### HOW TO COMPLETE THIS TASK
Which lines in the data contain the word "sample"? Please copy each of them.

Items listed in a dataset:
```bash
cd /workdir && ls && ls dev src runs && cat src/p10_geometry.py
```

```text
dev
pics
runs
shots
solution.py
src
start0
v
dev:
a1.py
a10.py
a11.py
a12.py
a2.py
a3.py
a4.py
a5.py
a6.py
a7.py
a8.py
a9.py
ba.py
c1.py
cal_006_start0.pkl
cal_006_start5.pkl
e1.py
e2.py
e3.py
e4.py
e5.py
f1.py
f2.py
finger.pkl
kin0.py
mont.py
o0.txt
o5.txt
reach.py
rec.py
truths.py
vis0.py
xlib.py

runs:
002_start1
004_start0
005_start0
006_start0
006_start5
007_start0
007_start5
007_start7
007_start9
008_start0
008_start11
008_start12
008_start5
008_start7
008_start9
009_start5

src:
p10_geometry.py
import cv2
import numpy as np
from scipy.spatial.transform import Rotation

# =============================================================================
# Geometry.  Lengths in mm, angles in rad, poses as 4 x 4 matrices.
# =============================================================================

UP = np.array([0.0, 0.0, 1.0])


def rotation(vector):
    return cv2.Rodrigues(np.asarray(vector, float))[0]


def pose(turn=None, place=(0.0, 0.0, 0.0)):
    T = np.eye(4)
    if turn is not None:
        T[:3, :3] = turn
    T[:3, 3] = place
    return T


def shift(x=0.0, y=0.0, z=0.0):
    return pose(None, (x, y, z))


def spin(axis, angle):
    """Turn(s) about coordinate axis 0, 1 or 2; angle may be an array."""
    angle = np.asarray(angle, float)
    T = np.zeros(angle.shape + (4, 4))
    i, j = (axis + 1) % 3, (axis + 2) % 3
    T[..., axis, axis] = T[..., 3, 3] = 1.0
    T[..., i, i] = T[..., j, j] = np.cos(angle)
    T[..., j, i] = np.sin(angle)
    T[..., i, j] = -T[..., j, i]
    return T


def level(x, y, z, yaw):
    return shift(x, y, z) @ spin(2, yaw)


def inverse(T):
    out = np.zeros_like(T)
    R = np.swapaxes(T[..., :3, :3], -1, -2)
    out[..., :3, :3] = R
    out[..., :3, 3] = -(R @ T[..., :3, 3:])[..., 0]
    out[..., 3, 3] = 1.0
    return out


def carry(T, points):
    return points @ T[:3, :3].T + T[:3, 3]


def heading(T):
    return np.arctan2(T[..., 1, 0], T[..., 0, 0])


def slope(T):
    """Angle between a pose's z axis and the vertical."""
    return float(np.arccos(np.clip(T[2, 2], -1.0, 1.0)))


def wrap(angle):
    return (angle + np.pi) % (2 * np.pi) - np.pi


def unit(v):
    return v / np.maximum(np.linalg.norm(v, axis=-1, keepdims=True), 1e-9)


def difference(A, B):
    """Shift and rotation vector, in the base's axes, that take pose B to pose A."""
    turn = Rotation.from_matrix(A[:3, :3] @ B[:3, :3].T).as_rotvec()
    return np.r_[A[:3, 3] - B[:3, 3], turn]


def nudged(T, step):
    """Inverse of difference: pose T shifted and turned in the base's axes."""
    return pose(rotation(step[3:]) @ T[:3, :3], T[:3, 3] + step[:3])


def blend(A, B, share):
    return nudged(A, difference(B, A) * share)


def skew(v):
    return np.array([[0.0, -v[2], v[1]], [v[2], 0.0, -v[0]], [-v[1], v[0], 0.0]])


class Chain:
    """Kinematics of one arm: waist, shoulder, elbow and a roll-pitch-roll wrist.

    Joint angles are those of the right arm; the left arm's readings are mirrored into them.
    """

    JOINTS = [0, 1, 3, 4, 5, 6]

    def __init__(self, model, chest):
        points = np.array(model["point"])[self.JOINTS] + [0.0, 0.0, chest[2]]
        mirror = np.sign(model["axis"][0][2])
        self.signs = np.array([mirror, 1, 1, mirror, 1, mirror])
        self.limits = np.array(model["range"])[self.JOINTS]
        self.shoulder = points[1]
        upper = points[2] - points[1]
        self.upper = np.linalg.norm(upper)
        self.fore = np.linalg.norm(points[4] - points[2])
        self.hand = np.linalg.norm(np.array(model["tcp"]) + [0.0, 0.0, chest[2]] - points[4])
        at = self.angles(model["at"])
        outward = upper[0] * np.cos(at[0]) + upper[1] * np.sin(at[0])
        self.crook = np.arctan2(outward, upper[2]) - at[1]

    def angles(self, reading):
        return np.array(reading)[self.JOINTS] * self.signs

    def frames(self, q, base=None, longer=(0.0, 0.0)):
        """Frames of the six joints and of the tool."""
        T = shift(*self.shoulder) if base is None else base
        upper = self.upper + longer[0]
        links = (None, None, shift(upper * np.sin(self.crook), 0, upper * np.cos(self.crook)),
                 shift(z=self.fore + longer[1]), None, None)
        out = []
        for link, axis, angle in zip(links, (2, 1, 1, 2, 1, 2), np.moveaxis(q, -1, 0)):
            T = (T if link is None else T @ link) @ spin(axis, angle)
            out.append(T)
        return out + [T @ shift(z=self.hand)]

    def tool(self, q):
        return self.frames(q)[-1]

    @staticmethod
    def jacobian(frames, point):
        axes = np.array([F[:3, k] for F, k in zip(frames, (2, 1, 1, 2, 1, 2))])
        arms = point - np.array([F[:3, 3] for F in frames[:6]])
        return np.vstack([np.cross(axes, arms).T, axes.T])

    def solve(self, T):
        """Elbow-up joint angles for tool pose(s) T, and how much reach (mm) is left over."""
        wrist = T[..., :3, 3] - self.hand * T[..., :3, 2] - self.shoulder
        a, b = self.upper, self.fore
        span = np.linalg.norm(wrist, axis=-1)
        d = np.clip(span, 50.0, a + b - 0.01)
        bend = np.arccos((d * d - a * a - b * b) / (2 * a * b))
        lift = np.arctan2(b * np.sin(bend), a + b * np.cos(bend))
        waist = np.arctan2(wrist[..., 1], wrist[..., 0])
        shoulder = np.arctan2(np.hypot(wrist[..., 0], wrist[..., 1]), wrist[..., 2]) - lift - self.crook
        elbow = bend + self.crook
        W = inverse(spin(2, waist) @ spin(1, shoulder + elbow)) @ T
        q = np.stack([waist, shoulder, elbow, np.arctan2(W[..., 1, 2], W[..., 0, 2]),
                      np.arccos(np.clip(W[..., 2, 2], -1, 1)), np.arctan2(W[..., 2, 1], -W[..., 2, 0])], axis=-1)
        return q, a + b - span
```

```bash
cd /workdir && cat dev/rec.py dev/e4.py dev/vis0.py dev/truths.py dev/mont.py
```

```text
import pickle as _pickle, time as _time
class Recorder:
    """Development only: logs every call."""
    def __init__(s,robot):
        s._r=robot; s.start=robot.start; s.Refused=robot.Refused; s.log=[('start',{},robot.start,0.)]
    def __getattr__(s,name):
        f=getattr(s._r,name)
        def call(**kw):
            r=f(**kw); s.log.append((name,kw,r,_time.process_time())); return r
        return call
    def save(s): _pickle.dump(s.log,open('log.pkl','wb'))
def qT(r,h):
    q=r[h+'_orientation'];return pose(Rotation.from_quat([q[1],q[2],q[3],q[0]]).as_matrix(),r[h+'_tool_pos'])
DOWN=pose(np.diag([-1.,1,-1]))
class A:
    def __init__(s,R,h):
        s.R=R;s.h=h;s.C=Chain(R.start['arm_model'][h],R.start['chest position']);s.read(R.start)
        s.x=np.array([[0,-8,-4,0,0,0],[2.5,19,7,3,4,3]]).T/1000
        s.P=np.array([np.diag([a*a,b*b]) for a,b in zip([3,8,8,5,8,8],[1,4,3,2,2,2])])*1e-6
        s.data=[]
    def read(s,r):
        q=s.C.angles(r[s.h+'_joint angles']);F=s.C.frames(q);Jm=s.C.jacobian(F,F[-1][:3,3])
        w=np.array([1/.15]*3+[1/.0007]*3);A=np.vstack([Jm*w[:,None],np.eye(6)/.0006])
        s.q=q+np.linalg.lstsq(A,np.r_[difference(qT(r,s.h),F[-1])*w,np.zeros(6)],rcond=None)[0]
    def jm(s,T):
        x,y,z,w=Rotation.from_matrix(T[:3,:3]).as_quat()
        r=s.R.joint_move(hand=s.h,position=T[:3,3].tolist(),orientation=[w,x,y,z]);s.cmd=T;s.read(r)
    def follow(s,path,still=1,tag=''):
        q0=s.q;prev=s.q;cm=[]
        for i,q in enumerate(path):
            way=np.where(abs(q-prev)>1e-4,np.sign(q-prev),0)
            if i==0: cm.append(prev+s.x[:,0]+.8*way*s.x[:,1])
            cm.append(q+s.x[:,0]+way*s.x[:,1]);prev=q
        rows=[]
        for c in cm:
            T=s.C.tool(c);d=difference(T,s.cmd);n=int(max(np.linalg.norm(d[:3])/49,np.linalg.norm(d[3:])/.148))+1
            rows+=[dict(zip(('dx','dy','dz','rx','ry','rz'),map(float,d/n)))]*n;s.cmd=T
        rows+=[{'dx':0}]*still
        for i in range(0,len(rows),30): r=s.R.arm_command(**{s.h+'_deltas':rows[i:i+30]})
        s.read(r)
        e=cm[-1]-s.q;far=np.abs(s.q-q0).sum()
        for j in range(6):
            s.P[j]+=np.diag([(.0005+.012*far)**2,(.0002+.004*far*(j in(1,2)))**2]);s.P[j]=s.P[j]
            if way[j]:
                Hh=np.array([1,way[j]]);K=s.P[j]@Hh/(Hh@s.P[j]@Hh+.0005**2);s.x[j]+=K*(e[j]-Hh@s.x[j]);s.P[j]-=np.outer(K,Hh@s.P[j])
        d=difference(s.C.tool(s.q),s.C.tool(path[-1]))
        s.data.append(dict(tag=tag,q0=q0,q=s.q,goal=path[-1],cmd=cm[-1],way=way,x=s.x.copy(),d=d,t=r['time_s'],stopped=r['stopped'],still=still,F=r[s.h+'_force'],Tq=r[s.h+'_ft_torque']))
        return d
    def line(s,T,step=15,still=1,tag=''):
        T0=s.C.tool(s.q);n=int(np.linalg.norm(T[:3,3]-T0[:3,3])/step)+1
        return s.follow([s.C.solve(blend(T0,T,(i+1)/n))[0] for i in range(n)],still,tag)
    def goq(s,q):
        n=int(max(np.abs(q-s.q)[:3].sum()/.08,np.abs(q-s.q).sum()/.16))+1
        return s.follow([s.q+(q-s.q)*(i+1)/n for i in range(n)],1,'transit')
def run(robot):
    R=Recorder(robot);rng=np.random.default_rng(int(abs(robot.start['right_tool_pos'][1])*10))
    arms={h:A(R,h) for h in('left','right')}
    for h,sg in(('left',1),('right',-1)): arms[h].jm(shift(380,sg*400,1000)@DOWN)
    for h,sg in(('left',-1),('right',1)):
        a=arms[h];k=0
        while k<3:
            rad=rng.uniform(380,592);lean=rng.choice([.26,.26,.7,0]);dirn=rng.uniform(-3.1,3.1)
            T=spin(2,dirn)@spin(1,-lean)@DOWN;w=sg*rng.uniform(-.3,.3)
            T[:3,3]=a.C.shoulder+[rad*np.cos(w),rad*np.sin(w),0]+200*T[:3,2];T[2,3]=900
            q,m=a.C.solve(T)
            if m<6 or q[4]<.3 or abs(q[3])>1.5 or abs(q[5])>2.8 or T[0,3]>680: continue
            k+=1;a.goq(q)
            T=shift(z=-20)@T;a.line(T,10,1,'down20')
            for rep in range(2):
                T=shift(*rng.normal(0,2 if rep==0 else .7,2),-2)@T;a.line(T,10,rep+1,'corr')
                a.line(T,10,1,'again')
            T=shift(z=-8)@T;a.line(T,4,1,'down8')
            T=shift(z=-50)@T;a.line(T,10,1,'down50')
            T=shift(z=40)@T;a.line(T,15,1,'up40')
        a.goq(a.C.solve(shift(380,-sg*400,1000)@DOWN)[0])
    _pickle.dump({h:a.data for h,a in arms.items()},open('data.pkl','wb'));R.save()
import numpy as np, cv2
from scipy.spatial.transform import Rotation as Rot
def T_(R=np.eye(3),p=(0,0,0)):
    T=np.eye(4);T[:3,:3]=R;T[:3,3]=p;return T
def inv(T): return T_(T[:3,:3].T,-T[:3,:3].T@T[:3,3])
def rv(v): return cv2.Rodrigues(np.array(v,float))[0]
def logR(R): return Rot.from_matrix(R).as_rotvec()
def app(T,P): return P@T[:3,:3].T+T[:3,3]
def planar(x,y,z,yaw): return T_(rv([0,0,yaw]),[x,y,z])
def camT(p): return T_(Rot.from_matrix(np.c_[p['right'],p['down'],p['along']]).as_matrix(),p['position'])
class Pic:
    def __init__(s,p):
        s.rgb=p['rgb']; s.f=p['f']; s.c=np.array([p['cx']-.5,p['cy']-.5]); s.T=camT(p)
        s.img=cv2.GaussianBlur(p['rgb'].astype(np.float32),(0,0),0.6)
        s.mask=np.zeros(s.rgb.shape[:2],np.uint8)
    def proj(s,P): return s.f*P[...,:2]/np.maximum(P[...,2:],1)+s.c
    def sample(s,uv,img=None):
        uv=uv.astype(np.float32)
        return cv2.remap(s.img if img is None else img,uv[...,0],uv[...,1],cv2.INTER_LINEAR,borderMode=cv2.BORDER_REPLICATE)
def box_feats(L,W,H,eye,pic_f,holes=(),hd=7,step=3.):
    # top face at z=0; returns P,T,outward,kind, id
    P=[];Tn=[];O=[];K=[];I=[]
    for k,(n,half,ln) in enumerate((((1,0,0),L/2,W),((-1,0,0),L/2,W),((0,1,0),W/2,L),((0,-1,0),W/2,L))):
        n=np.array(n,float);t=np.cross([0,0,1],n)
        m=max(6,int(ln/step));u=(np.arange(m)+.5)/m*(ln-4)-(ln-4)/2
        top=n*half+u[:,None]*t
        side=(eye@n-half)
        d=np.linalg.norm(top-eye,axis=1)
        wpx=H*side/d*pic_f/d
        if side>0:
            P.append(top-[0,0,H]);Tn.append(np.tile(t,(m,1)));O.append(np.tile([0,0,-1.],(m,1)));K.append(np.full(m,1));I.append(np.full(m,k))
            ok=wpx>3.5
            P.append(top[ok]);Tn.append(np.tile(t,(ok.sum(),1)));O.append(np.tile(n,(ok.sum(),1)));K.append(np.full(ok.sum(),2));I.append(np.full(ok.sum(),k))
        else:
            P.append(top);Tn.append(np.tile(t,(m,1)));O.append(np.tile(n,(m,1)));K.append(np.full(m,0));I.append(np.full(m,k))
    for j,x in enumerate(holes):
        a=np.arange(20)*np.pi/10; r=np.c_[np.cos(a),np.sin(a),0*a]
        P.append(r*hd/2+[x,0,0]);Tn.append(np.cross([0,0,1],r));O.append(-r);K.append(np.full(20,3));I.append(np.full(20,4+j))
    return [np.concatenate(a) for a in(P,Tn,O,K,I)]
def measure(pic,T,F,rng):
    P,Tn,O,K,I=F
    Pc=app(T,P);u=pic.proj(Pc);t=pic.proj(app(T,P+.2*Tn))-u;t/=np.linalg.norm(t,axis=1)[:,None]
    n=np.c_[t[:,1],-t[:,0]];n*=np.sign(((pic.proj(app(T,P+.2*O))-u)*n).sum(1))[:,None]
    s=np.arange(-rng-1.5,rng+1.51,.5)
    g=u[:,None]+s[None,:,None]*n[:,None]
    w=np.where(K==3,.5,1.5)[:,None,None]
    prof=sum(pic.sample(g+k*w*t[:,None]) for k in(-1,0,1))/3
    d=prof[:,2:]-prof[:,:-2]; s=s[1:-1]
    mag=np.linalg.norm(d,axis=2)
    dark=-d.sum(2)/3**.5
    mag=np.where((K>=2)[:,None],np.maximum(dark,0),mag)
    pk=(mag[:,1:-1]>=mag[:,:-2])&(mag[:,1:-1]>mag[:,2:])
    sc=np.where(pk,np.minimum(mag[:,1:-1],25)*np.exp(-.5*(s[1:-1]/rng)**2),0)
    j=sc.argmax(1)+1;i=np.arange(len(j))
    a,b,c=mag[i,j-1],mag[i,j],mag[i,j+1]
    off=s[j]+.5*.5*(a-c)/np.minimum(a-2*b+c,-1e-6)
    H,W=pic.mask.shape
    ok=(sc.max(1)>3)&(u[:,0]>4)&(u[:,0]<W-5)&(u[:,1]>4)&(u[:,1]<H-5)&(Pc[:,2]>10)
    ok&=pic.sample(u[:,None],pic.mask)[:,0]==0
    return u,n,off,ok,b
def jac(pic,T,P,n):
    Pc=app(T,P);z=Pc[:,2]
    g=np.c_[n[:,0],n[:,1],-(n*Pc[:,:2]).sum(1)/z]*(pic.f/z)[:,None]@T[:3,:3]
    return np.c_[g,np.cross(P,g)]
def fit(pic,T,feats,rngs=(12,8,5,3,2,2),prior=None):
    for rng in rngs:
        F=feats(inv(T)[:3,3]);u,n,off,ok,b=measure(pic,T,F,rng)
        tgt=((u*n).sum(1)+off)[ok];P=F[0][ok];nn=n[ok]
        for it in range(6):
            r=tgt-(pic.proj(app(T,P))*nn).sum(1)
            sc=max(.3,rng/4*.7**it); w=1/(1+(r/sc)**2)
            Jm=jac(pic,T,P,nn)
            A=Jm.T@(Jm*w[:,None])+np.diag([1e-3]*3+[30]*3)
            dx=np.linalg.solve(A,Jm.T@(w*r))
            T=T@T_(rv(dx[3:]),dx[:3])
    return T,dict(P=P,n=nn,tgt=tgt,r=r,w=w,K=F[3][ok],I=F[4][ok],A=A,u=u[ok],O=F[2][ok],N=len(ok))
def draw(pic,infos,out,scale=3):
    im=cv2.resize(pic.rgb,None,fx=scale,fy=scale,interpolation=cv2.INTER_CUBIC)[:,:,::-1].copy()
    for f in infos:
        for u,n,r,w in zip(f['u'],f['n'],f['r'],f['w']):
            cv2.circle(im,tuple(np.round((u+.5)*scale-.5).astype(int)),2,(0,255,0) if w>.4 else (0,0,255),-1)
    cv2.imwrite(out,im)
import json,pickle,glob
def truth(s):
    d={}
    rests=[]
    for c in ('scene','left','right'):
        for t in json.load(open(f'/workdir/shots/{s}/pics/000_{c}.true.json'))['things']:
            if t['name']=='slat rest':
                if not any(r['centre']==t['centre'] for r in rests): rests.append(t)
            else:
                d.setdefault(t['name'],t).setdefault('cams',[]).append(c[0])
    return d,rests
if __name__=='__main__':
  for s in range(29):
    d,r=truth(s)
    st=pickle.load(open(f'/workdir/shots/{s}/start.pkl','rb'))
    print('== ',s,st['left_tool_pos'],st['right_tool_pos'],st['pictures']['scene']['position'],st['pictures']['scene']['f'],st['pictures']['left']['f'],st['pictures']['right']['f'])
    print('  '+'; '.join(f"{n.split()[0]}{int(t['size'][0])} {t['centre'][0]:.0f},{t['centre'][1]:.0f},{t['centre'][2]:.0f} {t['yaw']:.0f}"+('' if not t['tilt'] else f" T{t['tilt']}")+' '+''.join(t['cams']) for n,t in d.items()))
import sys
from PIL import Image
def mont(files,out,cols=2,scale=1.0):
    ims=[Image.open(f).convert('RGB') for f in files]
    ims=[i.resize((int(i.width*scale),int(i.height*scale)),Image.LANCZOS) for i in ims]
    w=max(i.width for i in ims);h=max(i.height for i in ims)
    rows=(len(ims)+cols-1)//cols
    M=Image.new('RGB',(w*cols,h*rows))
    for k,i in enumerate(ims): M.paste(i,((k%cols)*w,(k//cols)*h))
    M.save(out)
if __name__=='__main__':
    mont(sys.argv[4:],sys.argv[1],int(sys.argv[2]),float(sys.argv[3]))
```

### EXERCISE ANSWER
    def sample(s,uv,img=None):
    prof=sum(pic.sample(g+k*w*t[:,None]) for k in(-1,0,1))/3
    ok&=pic.sample(u[:,None],pic.mask)[:,0]==0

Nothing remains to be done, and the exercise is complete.